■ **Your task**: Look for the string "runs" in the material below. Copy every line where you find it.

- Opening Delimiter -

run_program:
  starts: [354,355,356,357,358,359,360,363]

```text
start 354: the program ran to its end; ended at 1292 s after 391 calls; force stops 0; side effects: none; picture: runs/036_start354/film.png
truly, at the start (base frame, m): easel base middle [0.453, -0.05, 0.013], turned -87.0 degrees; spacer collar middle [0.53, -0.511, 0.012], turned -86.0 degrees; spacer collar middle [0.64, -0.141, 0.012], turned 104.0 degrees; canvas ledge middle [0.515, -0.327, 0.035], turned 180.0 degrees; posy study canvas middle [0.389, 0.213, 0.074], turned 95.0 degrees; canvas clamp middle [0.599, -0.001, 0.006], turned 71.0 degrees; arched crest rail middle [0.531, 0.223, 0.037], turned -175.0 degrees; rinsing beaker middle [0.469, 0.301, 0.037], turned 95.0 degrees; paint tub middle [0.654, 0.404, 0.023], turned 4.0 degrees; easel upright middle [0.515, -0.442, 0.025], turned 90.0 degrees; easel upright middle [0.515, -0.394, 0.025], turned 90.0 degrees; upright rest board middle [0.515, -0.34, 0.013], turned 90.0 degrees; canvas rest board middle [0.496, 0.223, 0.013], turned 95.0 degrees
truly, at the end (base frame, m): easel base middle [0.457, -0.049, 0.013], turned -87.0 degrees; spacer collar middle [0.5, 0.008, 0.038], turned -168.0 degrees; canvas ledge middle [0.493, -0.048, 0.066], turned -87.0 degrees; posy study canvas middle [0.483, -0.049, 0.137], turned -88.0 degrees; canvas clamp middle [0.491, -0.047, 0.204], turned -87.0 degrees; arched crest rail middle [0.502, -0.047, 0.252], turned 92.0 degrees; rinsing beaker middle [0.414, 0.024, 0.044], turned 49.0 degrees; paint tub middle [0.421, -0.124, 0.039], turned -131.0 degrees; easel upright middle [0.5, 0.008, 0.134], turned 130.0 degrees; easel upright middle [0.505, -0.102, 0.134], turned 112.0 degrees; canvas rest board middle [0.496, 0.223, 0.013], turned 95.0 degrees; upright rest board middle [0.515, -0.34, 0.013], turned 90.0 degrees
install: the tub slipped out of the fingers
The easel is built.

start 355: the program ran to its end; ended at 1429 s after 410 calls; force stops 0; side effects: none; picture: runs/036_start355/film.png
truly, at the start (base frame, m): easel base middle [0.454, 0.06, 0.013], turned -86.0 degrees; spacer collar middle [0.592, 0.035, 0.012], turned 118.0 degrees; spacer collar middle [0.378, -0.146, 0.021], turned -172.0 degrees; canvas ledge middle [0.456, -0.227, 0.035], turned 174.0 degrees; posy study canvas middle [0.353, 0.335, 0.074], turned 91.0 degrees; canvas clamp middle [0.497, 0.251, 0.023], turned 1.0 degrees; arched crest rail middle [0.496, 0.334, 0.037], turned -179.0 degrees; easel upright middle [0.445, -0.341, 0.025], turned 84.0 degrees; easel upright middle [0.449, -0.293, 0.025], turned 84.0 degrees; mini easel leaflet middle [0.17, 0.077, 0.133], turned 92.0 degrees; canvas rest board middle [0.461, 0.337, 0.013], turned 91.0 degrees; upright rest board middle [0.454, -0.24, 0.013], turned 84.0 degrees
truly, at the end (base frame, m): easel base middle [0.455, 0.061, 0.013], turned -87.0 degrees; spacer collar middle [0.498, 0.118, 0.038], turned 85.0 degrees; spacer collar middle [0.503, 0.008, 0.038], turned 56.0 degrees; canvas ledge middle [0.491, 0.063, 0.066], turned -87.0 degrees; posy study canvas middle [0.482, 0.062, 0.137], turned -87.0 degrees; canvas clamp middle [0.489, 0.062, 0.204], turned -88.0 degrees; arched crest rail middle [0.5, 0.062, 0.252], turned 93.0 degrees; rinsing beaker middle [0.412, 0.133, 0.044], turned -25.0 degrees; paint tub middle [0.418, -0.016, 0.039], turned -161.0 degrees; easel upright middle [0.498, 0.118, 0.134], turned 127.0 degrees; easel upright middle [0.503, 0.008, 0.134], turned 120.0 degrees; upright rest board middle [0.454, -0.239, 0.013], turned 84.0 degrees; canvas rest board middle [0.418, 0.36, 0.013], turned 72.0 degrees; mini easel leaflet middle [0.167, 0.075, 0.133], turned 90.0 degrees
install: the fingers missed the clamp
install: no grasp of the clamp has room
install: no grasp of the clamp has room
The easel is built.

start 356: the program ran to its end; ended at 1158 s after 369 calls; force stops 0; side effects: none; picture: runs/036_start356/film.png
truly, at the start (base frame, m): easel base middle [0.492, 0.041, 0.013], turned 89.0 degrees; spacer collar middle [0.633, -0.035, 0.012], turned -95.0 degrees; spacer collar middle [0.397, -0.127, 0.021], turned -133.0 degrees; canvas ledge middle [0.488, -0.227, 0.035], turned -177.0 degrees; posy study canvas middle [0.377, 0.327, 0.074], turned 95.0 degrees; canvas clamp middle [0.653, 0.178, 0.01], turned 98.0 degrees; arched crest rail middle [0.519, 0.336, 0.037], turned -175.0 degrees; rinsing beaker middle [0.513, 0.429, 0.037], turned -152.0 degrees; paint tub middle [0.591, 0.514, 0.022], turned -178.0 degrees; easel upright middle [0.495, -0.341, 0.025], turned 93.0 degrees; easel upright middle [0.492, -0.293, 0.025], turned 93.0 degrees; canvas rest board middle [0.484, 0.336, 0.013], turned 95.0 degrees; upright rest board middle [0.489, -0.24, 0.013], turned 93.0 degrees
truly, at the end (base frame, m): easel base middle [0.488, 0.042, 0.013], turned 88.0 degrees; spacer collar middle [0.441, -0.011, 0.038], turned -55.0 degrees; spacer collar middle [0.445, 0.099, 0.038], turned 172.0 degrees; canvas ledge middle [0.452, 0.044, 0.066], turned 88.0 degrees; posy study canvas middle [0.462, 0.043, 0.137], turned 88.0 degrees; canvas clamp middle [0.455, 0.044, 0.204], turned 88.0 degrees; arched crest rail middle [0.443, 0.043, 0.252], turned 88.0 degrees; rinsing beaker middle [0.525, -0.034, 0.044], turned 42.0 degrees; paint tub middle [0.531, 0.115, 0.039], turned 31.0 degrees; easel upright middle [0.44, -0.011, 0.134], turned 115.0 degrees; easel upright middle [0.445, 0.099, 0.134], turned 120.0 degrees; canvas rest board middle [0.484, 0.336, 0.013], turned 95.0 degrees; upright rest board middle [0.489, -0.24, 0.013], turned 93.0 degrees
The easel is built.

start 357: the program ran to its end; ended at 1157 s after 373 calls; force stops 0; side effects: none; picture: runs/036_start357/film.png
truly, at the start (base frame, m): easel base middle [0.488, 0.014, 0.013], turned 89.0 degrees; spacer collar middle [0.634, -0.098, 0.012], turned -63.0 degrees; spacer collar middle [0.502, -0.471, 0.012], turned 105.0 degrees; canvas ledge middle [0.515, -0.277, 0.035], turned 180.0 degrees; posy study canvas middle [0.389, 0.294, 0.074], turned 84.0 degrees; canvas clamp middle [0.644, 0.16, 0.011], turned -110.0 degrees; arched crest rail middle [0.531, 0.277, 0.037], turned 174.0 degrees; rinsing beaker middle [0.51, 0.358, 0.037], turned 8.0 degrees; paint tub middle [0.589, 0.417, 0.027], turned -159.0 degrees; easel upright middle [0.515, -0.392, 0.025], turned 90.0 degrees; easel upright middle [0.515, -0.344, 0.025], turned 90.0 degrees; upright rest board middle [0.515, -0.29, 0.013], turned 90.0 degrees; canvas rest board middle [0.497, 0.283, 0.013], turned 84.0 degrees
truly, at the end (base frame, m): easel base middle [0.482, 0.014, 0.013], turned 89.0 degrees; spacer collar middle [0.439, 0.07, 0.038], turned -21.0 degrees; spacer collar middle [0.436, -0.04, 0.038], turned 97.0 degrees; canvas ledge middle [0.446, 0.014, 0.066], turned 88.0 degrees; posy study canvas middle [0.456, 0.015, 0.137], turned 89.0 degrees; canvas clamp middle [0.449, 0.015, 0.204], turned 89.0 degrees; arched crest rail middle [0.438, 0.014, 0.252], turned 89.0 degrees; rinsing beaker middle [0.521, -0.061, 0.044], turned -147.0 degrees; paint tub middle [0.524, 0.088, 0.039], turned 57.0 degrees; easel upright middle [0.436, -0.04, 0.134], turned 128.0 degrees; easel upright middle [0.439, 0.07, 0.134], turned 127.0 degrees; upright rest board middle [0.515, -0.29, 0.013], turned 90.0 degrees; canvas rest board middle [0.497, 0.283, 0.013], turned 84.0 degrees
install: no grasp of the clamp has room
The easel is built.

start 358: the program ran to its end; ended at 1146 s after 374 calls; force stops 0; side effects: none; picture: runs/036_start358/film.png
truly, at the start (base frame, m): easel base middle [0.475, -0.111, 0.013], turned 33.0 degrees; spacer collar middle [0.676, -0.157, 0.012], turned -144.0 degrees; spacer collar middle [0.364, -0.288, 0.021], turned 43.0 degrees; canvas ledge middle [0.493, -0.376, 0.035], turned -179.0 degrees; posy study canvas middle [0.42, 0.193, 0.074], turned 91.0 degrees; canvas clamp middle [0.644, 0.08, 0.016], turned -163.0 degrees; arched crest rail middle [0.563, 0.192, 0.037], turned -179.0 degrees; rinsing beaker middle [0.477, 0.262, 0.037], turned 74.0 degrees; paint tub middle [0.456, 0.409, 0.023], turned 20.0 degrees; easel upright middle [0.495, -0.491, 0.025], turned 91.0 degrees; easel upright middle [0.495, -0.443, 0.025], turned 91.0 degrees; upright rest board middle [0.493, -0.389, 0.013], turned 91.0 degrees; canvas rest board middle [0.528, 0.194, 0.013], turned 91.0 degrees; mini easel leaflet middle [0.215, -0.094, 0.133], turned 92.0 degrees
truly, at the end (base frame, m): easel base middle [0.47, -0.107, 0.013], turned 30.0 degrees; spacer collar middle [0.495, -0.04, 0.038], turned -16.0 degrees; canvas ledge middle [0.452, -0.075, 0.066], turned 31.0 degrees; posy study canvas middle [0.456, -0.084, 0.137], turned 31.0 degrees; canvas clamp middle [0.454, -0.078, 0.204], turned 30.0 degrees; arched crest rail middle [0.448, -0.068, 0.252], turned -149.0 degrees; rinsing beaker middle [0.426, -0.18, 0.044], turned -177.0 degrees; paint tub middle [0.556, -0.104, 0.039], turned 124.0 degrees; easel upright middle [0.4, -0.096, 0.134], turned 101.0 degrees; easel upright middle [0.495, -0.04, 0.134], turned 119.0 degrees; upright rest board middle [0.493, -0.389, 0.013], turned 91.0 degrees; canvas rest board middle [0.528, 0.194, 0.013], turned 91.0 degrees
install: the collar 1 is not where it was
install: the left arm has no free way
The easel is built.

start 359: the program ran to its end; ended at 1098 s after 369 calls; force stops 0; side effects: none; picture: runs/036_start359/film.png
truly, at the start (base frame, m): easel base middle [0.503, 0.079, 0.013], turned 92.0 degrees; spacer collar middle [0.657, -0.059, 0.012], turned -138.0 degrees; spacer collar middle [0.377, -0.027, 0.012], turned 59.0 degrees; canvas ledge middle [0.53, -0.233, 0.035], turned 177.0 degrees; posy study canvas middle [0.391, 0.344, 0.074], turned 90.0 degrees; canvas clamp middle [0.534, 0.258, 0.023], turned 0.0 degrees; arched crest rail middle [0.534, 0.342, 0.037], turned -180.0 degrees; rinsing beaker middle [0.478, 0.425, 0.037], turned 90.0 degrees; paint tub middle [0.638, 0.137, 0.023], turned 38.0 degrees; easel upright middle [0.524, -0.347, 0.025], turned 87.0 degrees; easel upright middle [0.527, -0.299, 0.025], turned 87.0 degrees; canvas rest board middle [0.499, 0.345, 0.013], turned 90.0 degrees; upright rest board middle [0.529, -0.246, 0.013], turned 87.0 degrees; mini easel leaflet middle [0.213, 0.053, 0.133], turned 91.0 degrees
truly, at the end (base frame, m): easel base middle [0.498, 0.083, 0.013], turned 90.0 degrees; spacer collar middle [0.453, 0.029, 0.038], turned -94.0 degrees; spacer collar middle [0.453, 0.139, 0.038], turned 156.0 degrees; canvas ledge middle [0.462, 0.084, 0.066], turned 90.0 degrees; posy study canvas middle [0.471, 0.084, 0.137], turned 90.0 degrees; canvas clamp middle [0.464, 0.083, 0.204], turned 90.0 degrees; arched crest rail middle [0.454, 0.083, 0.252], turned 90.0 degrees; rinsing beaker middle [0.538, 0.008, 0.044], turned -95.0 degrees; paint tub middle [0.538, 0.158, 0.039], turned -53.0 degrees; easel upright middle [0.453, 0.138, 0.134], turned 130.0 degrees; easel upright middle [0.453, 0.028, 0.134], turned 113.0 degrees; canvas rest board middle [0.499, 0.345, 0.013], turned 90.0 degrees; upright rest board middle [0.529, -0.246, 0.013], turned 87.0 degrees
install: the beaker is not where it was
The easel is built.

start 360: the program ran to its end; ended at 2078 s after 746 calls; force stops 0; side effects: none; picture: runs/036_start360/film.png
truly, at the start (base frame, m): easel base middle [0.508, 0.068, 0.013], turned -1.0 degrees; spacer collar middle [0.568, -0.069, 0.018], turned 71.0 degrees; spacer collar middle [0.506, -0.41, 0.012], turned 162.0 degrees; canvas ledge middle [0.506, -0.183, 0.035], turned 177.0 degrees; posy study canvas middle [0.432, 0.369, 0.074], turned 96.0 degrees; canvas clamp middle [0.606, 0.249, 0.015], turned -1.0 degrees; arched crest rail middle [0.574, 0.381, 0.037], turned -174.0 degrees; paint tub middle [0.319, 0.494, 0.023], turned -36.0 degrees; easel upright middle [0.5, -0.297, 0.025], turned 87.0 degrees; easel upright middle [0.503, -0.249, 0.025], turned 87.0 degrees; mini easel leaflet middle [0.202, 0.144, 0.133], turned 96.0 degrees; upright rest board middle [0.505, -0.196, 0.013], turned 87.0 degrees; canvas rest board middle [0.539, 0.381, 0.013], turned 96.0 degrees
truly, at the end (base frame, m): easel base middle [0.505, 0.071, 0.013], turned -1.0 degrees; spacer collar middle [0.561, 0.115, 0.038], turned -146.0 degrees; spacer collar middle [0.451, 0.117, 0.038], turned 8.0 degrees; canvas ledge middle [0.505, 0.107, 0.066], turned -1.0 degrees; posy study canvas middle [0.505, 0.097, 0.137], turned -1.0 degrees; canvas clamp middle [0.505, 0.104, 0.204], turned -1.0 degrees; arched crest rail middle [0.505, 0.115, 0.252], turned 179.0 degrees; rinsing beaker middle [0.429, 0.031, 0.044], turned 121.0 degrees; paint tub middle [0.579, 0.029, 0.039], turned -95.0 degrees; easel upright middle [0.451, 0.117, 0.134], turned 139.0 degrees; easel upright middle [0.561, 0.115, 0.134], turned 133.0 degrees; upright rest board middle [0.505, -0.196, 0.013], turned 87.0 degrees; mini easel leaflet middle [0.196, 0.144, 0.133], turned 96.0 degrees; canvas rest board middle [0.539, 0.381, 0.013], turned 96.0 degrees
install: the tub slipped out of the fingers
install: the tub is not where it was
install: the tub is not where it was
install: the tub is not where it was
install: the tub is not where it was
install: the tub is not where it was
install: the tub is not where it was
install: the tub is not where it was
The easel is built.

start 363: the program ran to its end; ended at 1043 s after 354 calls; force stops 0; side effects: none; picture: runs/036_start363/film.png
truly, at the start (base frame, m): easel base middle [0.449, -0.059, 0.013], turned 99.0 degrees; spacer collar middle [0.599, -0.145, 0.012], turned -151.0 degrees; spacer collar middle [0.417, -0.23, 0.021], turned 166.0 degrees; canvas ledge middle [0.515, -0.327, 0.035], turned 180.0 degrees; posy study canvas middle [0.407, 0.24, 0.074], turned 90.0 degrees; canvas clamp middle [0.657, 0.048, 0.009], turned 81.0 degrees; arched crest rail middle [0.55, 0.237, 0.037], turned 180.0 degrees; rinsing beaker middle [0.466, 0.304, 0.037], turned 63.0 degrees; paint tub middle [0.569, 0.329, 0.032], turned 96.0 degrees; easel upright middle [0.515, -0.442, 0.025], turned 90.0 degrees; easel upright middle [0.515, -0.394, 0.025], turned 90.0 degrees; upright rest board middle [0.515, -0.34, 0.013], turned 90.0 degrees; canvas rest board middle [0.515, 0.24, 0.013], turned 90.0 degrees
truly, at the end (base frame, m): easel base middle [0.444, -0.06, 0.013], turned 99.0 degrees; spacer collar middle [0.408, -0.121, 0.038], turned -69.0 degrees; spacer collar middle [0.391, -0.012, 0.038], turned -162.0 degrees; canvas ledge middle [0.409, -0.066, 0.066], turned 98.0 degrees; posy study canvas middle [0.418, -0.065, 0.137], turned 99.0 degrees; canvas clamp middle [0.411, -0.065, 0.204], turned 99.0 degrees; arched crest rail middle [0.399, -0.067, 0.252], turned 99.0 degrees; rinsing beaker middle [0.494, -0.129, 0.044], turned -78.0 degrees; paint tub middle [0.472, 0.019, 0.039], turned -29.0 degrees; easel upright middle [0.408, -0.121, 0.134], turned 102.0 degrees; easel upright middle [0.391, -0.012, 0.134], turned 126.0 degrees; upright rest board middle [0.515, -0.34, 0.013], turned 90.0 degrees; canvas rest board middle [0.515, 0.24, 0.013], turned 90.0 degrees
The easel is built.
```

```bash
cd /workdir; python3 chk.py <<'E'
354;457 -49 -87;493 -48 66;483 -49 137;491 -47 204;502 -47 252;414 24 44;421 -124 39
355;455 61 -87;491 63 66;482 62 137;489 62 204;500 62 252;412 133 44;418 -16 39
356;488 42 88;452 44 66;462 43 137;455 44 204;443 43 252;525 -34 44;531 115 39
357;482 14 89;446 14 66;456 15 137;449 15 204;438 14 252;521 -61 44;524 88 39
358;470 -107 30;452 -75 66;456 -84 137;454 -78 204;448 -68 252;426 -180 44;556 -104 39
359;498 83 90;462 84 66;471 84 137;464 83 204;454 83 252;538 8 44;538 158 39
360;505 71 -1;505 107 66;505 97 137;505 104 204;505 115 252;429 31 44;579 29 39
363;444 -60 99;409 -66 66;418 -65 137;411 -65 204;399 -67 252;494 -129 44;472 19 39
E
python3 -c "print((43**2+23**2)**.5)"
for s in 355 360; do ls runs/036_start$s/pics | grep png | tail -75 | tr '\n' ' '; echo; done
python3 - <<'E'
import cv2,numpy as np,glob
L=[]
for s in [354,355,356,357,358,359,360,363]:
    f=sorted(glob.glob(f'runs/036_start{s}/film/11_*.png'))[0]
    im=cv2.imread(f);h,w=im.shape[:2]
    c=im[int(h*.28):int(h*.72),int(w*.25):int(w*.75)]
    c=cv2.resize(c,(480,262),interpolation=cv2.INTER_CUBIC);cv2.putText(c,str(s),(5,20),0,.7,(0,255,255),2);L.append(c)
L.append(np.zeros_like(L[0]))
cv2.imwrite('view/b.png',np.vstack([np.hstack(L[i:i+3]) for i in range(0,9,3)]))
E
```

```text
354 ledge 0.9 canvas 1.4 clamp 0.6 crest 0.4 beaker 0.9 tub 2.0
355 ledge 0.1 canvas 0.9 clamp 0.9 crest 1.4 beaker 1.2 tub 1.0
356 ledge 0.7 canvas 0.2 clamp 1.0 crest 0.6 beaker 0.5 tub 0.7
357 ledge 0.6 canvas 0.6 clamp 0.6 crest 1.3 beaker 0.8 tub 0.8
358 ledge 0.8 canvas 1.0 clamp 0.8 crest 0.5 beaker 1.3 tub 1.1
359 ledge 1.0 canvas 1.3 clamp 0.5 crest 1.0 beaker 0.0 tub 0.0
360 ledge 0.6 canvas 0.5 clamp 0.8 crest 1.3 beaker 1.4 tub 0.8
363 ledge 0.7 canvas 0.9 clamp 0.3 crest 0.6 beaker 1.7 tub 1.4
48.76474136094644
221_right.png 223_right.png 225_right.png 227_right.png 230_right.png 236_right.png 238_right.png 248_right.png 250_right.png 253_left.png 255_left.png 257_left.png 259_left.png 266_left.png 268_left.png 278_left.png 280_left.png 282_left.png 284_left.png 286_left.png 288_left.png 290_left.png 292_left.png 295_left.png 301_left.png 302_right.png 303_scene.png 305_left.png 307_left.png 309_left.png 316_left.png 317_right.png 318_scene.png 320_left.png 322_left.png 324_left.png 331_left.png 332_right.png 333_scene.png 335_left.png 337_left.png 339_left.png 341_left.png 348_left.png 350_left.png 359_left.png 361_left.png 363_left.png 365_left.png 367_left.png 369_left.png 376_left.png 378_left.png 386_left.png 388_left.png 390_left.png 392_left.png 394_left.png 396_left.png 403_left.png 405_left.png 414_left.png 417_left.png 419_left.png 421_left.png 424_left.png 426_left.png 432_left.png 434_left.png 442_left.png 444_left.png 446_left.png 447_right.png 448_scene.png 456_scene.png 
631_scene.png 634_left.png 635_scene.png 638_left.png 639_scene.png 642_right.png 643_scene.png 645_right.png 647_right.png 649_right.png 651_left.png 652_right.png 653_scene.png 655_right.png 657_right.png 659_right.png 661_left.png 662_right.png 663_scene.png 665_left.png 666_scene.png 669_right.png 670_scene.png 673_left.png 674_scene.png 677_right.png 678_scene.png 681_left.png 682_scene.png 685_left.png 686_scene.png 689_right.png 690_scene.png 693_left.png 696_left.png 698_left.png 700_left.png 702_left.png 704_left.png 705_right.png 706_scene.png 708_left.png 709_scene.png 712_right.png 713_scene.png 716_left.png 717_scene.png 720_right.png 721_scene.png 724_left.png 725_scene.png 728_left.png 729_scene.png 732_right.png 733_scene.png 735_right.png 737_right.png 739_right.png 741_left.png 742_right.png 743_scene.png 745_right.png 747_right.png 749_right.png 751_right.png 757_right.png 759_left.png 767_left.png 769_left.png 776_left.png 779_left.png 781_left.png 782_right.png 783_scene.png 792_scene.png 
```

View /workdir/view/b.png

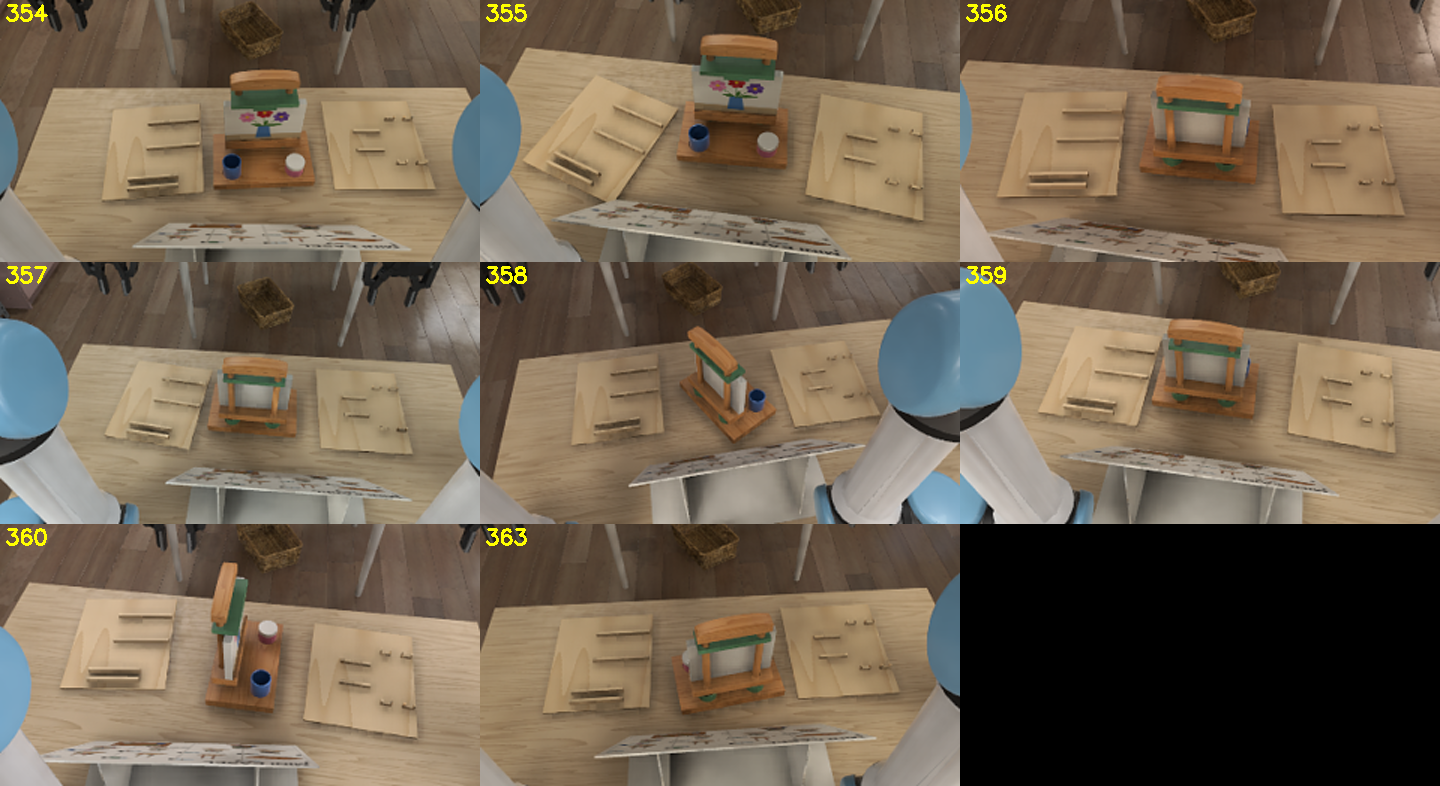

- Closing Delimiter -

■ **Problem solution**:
start 354: the program ran to its end; ended at 1292 s after 391 calls; force stops 0; side effects: none; picture: runs/036_start354/film.png
start 355: the program ran to its end; ended at 1429 s after 410 calls; force stops 0; side effects: none; picture: runs/036_start355/film.png
start 356: the program ran to its end; ended at 1158 s after 369 calls; force stops 0; side effects: none; picture: runs/036_start356/film.png
start 357: the program ran to its end; ended at 1157 s after 373 calls; force stops 0; side effects: none; picture: runs/036_start357/film.png
start 358: the program ran to its end; ended at 1146 s after 374 calls; force stops 0; side effects: none; picture: runs/036_start358/film.png
start 359: the program ran to its end; ended at 1098 s after 369 calls; force stops 0; side effects: none; picture: runs/036_start359/film.png
start 360: the program ran to its end; ended at 2078 s after 746 calls; force stops 0; side effects: none; picture: runs/036_start360/film.png
start 363: the program ran to its end; ended at 1043 s after 354 calls; force stops 0; side effects: none; picture: runs/036_start363/film.png
for s in 355 360; do ls runs/036_start$s/pics | grep png | tail -75 | tr '\n' ' '; echo; done
    f=sorted(glob.glob(f'runs/036_start{s}/film/11_*.png'))[0]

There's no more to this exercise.